Why Was The Prisoner Exchange Stopped?

Why Was The Prisoner Exchange Stopped?

Why the prisoner exchange was stopped became a hotly controversial subject following the war, and many blatantly self-serving theories were forthcoming from the North.  James Madison Page, the Union officer who wrote THE TRUE STORY OF ANDERSONVILLE PRISON (1908) describes some of these theories: "The South refused to exchange a negro for a rebel prisoner." "The rebels would not exchange on an equitable basis as to relative rank of officers;" "The rebel Government resorted to frivolous pretexts to delay exchange as death was doing its work at Andersonville, Salisbury and other prisons."
Page dismisses all of these arguments as mere subterfuge. Even today, howThe Movieever, many of these old Yankee lies have been dusted off and reissued with Ken Burns the most prominent quartermaster. In the PBS series "The Civil War," Burns had the audacity to suggest that Grant stopped the prisoner exchange because he was morally offended by the Confederate Government's refusal to exchange negro prisoners!
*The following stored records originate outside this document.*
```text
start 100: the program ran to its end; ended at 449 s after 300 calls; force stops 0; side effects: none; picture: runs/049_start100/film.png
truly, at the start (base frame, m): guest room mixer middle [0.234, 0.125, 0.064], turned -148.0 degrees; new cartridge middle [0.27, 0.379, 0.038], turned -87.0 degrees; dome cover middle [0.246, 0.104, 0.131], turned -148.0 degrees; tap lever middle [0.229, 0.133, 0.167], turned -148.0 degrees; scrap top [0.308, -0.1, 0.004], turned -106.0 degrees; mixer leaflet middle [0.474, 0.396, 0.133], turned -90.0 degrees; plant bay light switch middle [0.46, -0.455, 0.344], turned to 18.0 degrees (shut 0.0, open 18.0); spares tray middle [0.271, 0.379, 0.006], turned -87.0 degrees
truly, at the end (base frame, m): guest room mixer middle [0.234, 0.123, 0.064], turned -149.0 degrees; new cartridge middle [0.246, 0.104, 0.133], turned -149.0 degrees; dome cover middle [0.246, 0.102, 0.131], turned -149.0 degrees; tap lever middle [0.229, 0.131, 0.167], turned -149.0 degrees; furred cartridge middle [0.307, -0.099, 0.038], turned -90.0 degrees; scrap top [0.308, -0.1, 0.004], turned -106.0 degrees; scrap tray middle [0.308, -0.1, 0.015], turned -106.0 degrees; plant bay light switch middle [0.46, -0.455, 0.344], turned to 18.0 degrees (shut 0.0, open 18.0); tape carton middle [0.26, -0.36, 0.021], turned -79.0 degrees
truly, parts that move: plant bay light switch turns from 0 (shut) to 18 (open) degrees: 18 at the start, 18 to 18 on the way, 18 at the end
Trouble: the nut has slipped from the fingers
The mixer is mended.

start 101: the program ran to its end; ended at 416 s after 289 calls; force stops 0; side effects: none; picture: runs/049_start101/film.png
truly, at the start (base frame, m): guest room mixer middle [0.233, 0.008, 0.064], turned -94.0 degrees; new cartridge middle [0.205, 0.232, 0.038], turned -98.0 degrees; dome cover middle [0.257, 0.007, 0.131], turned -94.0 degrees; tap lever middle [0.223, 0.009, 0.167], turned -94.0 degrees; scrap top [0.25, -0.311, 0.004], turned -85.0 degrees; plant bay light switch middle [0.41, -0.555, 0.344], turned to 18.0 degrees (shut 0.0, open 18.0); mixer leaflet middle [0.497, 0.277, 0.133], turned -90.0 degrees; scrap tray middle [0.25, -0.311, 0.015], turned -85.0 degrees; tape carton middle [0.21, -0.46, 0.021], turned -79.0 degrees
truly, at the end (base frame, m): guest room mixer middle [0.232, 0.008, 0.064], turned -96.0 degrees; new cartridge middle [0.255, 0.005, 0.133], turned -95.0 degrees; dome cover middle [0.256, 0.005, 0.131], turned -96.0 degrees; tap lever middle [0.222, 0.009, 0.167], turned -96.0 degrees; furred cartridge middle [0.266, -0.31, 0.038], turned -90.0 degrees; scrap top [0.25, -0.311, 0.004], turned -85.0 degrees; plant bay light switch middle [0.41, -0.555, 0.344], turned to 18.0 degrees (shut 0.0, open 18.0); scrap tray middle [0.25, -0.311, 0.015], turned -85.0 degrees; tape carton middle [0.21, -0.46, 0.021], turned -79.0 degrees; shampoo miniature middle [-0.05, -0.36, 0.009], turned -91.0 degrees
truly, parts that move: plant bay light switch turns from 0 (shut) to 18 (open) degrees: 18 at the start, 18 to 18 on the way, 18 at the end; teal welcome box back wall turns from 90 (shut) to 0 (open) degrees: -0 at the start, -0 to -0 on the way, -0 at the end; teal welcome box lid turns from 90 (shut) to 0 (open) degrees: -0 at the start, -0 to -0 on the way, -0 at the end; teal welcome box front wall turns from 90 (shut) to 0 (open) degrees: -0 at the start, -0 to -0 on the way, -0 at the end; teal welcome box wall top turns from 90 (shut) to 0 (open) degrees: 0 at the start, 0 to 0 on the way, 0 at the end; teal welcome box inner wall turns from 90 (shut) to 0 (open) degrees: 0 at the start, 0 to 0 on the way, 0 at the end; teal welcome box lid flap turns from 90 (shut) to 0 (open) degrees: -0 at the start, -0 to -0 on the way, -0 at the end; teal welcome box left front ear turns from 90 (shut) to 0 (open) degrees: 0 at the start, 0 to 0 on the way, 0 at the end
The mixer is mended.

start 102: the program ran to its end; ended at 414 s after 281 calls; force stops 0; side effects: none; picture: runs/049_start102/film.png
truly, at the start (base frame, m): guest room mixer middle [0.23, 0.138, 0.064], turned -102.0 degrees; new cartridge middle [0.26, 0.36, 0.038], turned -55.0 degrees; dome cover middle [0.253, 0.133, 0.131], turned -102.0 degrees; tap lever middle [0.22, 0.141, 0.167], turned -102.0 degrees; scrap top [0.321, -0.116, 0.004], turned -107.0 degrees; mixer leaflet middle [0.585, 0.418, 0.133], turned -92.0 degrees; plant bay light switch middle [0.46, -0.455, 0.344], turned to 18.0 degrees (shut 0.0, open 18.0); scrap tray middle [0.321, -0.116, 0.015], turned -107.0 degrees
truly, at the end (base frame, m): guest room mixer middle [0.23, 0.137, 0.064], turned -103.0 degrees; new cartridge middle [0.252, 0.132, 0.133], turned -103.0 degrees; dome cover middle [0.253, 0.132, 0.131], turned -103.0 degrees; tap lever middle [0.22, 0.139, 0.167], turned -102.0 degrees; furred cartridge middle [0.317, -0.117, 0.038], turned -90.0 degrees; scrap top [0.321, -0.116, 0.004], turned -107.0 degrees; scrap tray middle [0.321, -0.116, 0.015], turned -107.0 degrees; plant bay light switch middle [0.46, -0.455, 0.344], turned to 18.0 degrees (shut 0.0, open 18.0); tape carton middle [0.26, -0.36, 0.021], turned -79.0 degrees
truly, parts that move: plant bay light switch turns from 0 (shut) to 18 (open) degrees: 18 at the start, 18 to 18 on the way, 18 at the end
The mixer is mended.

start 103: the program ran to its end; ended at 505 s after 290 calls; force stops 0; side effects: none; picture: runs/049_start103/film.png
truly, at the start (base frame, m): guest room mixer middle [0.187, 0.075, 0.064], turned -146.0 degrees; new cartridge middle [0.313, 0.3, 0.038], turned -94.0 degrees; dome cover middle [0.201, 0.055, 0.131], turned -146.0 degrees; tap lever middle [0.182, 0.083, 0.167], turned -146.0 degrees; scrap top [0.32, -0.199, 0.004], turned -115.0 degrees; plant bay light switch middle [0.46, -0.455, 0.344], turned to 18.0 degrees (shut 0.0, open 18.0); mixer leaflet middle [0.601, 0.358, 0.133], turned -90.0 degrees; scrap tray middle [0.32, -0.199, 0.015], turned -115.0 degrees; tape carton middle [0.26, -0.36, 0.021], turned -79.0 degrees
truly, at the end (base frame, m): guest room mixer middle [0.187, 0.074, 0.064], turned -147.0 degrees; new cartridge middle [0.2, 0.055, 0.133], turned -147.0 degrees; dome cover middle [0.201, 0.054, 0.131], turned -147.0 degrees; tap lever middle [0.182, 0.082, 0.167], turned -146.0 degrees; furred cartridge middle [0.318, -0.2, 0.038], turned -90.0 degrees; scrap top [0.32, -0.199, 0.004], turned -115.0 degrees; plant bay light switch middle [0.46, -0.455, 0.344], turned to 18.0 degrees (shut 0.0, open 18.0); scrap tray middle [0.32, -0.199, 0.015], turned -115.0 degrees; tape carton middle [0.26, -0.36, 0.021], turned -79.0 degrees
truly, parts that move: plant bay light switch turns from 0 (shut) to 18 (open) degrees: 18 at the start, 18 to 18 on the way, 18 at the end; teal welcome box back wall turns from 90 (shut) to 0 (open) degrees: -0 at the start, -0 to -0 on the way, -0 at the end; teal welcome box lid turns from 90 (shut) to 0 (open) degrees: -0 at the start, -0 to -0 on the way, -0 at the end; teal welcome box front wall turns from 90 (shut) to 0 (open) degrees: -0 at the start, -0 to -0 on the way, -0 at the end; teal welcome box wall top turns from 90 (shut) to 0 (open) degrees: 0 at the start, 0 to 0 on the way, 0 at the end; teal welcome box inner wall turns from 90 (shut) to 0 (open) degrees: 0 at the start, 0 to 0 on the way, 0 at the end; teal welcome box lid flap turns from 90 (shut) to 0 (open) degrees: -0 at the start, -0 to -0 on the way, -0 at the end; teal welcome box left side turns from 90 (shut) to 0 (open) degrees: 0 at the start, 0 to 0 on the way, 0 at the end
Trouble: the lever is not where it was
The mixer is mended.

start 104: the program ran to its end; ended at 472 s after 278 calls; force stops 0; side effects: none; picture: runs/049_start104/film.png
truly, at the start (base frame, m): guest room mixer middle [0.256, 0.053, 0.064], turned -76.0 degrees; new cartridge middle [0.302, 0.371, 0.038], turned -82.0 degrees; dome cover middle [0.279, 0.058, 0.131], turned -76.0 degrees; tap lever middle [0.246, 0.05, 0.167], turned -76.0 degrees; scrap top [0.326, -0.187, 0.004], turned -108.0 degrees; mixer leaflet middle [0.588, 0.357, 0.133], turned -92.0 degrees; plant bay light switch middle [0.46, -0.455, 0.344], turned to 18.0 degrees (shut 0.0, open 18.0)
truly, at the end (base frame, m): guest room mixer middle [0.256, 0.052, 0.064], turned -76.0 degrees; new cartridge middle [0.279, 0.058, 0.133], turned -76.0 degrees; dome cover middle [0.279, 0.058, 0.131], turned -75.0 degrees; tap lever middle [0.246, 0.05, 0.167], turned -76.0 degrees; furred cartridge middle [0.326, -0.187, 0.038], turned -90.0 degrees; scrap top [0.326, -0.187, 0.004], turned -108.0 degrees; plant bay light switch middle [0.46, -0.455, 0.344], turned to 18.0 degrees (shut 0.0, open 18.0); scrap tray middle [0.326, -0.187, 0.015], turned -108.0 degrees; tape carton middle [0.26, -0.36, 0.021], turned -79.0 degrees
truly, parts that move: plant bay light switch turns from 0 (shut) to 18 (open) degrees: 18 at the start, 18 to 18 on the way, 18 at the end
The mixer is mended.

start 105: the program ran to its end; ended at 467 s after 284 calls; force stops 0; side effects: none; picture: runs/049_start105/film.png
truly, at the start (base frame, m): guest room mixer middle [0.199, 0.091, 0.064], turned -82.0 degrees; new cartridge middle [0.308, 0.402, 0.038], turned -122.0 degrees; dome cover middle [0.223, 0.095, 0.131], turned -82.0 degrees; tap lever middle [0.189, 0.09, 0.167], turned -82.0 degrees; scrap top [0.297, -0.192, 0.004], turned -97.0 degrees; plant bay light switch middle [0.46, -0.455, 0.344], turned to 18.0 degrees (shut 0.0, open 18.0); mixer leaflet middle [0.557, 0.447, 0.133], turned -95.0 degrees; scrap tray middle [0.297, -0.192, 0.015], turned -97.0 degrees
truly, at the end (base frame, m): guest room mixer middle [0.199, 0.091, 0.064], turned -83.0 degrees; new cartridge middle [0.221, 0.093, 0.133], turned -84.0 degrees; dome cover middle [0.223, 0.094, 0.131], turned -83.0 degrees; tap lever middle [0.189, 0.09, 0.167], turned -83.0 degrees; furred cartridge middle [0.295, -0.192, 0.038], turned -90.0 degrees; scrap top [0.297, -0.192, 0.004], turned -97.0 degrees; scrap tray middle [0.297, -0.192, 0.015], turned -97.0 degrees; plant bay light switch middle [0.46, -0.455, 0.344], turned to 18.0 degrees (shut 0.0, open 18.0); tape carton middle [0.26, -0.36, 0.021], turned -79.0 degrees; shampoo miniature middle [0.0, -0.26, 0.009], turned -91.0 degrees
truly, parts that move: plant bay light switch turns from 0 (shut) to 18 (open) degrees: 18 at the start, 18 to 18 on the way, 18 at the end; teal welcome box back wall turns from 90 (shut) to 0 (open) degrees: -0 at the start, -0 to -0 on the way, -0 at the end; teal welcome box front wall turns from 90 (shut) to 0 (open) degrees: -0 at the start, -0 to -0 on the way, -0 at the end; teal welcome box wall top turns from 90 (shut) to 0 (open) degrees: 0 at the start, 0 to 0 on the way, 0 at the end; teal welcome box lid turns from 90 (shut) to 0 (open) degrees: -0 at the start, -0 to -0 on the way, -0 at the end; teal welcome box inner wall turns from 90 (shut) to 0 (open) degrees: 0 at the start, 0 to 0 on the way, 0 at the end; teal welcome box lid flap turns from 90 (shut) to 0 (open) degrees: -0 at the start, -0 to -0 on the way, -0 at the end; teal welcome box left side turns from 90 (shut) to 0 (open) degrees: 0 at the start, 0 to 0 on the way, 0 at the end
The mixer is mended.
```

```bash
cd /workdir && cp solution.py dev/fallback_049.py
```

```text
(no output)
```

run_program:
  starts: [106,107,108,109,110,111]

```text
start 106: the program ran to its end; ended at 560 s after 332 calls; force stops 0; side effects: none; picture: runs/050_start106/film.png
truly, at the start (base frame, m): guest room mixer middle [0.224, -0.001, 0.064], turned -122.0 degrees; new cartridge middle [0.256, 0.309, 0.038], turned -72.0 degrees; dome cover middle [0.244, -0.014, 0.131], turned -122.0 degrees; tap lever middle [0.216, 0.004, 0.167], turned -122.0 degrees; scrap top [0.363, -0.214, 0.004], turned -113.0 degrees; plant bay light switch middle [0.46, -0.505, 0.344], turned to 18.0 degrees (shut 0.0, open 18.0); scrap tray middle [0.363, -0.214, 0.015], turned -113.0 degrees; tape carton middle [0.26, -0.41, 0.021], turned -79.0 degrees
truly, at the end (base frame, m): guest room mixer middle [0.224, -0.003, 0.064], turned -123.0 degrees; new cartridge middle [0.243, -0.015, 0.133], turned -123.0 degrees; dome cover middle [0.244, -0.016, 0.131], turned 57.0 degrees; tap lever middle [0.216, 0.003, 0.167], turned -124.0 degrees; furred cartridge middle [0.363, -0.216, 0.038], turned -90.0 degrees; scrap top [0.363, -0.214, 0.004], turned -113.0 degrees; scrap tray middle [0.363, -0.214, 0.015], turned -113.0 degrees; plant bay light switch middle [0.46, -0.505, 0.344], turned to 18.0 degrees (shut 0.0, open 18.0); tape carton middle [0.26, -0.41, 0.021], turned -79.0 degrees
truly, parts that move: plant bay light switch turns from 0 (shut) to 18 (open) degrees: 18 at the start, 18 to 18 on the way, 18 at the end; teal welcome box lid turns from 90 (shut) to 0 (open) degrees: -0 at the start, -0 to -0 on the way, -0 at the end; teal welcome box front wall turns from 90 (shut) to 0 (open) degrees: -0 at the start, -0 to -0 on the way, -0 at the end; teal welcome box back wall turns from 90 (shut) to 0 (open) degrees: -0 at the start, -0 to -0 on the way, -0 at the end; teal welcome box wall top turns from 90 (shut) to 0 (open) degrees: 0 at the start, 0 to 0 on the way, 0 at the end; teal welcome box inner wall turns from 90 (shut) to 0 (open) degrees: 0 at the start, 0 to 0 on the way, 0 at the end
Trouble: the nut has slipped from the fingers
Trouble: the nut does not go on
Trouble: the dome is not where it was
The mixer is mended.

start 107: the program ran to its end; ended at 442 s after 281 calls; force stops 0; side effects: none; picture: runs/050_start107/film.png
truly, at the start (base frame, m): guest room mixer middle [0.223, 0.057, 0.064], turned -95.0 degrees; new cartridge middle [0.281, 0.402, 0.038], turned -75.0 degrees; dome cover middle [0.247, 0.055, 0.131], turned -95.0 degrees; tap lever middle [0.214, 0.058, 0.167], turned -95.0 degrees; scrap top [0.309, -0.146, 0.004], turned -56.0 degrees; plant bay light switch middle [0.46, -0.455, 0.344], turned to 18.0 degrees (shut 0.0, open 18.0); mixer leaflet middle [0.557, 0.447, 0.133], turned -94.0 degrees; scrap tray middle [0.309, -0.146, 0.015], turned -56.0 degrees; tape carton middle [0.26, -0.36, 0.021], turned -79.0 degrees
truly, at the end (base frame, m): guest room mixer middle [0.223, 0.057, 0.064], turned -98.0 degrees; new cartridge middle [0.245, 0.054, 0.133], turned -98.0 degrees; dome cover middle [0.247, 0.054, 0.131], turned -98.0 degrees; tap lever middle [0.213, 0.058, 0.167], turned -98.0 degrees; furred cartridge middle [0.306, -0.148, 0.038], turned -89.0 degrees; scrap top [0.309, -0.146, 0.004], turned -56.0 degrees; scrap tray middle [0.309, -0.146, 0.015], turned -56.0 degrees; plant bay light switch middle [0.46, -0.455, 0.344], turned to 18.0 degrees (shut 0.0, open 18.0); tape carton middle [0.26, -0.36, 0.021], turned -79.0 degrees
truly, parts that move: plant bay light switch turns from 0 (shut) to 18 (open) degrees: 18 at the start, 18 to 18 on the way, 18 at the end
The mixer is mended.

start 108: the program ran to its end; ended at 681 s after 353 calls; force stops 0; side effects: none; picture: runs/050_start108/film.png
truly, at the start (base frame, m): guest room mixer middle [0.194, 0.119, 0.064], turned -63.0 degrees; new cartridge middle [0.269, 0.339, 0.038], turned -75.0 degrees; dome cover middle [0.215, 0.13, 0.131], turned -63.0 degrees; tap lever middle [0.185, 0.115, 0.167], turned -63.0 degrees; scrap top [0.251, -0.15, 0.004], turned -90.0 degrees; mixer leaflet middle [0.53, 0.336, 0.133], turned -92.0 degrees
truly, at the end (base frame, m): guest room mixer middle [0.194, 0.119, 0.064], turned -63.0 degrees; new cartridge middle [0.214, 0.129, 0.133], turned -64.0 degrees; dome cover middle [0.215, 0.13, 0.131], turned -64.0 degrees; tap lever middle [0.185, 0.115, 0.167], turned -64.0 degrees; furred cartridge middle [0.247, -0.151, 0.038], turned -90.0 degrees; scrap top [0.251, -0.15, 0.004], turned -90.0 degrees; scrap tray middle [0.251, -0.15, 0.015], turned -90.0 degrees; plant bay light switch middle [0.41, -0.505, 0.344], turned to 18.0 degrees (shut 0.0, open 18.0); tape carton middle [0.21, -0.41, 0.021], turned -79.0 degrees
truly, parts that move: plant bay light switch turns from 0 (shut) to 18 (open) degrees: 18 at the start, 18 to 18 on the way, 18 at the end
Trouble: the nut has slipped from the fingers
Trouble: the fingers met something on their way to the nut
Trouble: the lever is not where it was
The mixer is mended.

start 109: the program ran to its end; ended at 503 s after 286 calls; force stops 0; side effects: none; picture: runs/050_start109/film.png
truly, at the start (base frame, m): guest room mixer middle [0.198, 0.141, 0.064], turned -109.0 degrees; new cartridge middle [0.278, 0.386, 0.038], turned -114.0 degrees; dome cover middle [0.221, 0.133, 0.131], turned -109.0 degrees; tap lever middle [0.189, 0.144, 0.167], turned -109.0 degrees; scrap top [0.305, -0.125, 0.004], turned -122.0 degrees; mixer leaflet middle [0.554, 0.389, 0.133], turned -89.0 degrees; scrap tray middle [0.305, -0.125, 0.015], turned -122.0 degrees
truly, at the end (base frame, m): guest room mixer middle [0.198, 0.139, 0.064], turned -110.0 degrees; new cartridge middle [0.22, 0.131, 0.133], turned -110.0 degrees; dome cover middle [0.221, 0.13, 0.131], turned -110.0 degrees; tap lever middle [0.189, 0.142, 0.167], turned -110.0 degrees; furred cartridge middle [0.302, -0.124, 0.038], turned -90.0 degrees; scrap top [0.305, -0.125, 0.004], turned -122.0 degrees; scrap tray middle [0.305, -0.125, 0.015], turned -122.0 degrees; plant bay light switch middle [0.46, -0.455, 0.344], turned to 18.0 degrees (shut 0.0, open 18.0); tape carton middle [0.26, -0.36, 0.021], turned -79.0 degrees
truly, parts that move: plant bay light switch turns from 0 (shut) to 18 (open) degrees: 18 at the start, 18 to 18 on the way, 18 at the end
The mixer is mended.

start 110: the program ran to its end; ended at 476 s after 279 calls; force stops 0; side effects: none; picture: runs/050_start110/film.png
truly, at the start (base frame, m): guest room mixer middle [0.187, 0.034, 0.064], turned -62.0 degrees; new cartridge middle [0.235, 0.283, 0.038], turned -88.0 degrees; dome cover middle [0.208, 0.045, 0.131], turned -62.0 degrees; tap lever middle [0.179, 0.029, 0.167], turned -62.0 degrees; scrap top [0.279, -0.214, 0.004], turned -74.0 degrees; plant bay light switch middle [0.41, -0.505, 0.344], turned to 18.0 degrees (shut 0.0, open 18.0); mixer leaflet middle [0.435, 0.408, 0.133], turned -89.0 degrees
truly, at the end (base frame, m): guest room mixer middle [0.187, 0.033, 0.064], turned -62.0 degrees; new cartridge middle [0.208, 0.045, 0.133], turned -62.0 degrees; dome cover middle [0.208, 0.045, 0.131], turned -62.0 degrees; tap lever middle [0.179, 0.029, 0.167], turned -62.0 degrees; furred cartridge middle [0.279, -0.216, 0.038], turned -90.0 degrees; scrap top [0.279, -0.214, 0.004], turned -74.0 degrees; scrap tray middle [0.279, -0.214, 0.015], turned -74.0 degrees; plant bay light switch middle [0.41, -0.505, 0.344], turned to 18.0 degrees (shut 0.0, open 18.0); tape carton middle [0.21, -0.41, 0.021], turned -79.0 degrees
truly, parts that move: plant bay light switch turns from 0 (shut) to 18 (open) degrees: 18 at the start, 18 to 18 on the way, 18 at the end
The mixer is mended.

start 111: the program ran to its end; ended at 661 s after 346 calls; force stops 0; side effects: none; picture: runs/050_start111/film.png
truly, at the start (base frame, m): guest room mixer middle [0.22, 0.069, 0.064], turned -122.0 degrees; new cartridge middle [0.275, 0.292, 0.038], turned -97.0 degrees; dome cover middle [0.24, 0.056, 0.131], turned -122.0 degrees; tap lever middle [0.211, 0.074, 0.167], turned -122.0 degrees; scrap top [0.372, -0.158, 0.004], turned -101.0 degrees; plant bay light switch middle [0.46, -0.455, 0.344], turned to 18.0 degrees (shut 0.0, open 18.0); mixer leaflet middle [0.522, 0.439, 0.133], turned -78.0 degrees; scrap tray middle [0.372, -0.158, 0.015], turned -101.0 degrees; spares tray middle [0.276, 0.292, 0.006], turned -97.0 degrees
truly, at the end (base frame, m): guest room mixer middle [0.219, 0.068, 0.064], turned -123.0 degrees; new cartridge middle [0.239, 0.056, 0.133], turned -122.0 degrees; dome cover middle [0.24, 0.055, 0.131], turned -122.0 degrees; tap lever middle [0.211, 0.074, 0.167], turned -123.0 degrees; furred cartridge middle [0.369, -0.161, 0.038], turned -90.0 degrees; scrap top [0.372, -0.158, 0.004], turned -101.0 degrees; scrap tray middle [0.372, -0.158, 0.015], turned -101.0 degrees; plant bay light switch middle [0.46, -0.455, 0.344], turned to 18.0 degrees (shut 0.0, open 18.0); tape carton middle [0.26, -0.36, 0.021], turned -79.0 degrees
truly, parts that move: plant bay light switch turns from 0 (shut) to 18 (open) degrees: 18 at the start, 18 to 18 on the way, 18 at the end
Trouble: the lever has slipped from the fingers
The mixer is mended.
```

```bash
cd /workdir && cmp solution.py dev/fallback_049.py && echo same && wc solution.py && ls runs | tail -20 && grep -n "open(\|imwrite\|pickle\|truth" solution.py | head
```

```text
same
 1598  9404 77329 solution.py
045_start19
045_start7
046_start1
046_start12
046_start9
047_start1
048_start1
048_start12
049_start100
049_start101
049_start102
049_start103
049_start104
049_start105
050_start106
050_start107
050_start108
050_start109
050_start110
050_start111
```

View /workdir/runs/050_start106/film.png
In his text, Ken Burns states: "...Grant ordered an end to the prisoner exchange in effect since early in the war, until and unless the South formally agreed to recognize 'no distinction whatever in the exchange between white and colored prisoners.’ " (Page 336.)
So we see that the real reason the prisoner exchange was stopped was because Grant was an egalitarian who was willing to sacrifice the lives of thousands of Union prisoners as an act of moral principle. Even considering Mr. Grant's demonstrated proclivity for expending Union lives, one might conclude that Ken Burns, and his Reconstructionist forbears, would be deterred by simple embarrassment at advancing such an unlikely tenet. After all, black prisoners of war were a minuscule number of the total Union soldiers in Confederate hands. Melvin Grigsby, a Union POW at Andersonville, wrote: "There was not a negro soldier in Andersonville or in any other prison for a considerable time. When they were captured they were either sent back to their old masters or put to work on rebel fortifications, and they were not starved and did not suffer. [Secretary of War] Stanton and others who insisted on this point, might as well have insisted that every black in the South, whose liberty had been granted him by the Emancipation Proclamation and who was detained by his old master, should be a subject of exchange."

James Madison Page agrees. In July of 1864, Henry Wirz had paroled five prisoners to act as emissaries for the others. These emissaries carried a petition to Washington that was signed by almost every Union soldier in Andersonville, demanding that the U.S. Government abide by the original exchange agreement. Their efforts were not successful, and some of them returned to Andersonville to report to their fellows. Page writes, "When the Andersonville emissaries returned from Washington there was not one word about the exchange of negro soldiers being in the way of our release. It was then not thought of. I know that for the past forty-two years that matter has been published broadcast in the North as the reason why we were not exchanged. Grigsby is right in this. The Washington authorities had concluded to stop the exchange before there were any Negro prisoners."
In spite of all the Northern post-war moralizing, the real reason the Union soldiers were not exchanged is because the Northern government considered them expendable. Secretary of War Edwin Stanton said, "We will not exchange able-bodied men for skeletons," and "We do not propose to reinforce the rebel army by exchanging prisoners."

Ulysses S. Grant later confirmed this in his memoirs, explaining that exchange meant reinforcement of the rebel army, and that the exchanged rebel soldier behind brigades and fortifications fighting on the defensive was equivalent to three Union soldiers attacking him.
Page writes, "This was the Stanton policy, and if this atrocious and inhuman doctrine is anyway meritorious, the 'War Secretary' is entitled to the credit."